On top of a dorm at Boston University, two adult peregrine falcons circle David Paulson, screeching anxiously. Paulson is a senior biologist at the Massachusetts Division of Fisheries and Wildlife, and he’s heading for the babies in the falcons’ nest.
“That looks like the female right there, flying overhead,” says Paulson, pointing out the mother, as volunteers swing pool noodles to keep her away. “She’ll be circling, trying to dive-bomb us, constantly watching our every move.”
Every spring, MassWildlife members and other bird enthusiasts travel to peregrine falcon nest boxes across the state to band the chicks. The nest on top of the BU dorm holds three (loud) 5-week-old falcons. The adult birds dive close to Paulson and his team as they gently lift the babies out of their nest, put them into tote bags, and carry them inside. Banding helps the agency gather data about the bird’s nesting, eating and migrating patterns.
There are now about 46 nesting pairs of peregrine falcons in Massachusetts. But just a few decades ago, there were none. After the pesticide DDT was introduced in the United States in the 1940s, bird populations took a major hit.
“By 1955 we had our last breeding pair and the cause was DDT causing a thin eggshell. So we had all these failed attempts of trying to raise young. So by the 1960s we had no pairs in Massachusetts,” Paulson says. “DDT got phased [out] in ’72, and from there on the recovery has been a group effort.”

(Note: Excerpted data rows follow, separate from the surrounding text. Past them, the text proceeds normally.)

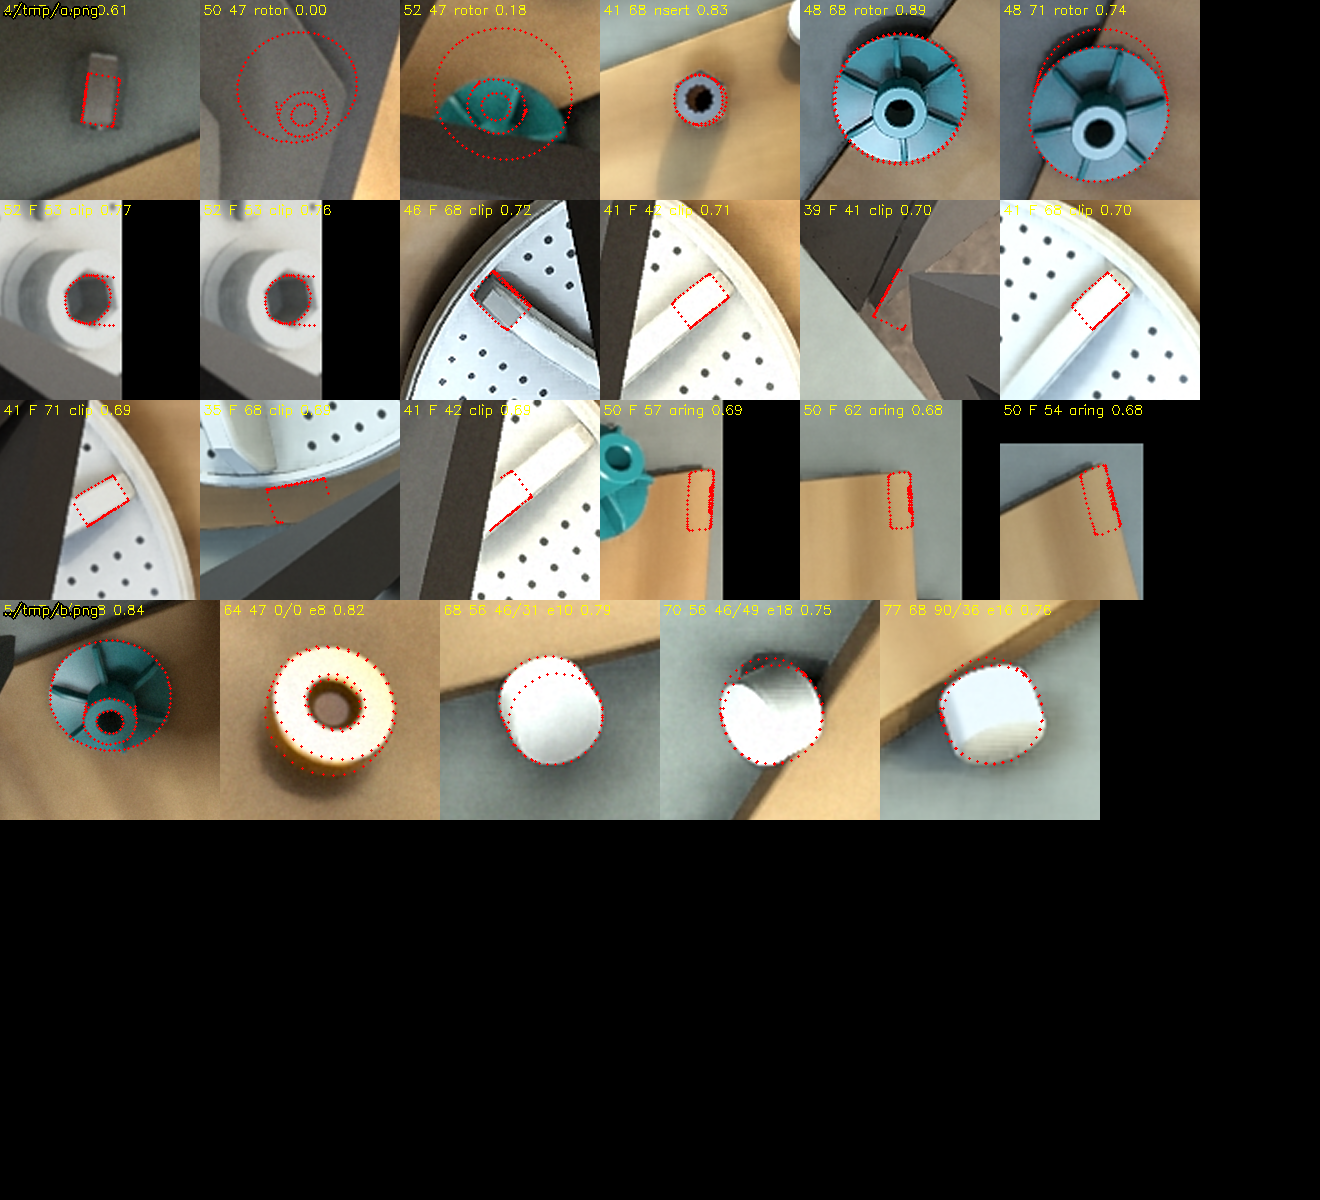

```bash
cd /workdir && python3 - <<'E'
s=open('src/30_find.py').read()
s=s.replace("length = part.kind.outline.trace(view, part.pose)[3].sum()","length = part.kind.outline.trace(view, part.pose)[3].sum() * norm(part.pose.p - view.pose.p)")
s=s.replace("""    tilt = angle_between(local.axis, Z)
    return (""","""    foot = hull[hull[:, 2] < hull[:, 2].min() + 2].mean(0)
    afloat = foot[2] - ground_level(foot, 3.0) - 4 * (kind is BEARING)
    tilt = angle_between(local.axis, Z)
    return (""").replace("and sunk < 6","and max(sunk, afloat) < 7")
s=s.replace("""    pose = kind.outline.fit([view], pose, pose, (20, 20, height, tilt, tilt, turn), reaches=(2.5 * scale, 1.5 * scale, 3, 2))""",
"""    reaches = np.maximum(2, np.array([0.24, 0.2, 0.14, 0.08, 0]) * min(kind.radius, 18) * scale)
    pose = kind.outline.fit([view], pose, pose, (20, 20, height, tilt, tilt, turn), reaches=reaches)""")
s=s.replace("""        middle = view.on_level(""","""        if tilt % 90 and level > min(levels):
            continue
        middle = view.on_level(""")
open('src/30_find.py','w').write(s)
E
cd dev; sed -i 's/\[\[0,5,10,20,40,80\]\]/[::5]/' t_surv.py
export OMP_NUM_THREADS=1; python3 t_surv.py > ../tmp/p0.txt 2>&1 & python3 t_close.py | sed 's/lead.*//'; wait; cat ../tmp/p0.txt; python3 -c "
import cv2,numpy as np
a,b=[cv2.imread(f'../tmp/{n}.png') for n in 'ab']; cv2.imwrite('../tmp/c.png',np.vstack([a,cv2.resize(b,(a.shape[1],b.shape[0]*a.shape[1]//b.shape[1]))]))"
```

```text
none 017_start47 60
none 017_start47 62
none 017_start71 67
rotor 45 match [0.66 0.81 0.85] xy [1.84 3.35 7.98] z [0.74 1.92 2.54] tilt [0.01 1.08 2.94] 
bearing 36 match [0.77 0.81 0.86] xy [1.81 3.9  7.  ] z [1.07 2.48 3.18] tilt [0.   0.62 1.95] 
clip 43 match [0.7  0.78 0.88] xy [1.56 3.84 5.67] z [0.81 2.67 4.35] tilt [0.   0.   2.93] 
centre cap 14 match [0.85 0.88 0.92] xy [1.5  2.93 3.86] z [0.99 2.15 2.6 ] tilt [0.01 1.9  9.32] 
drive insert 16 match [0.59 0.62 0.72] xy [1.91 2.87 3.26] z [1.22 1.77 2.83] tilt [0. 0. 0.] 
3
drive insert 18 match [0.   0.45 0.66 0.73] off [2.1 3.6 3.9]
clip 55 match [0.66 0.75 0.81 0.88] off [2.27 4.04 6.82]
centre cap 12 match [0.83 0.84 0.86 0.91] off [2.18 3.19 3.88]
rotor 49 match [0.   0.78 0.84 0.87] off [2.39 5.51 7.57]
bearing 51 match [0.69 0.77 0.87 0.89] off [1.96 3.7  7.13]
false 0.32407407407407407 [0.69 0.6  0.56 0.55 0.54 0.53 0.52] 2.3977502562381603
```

MassWildlife has tracked the falcons since they were listed as endangered in the state in 1986. The state downgraded their status to “threatened” in 2017, and they may be downgraded again this year to “special concern.” Under that designation, the peregrine falcon would still have some protections under the state’s Endangered Species Act, but the change signals that peregrine falcon populations have become much more stable.
These fast-flying birds made a spectacular comeback in a matter of a few decades thanks to recovery work — and the bird’s own ability to adapt to urban landscapes.
“We think of endangered species like grizzly bears and wolves being in the wilderness away from people and requiring lots and lots and lots of natural habitat,” says retired MassWildlife biologist Tom French. “These guys live here in the city and do just fine, they’re happy as clams.”
Once fully developed, these falcons are the fastest animal on the planet, diving over 240 miles per hour. They nest and perch on skyscrapers, bridges and quarries, preying on sparrows, pigeons and even small ducks.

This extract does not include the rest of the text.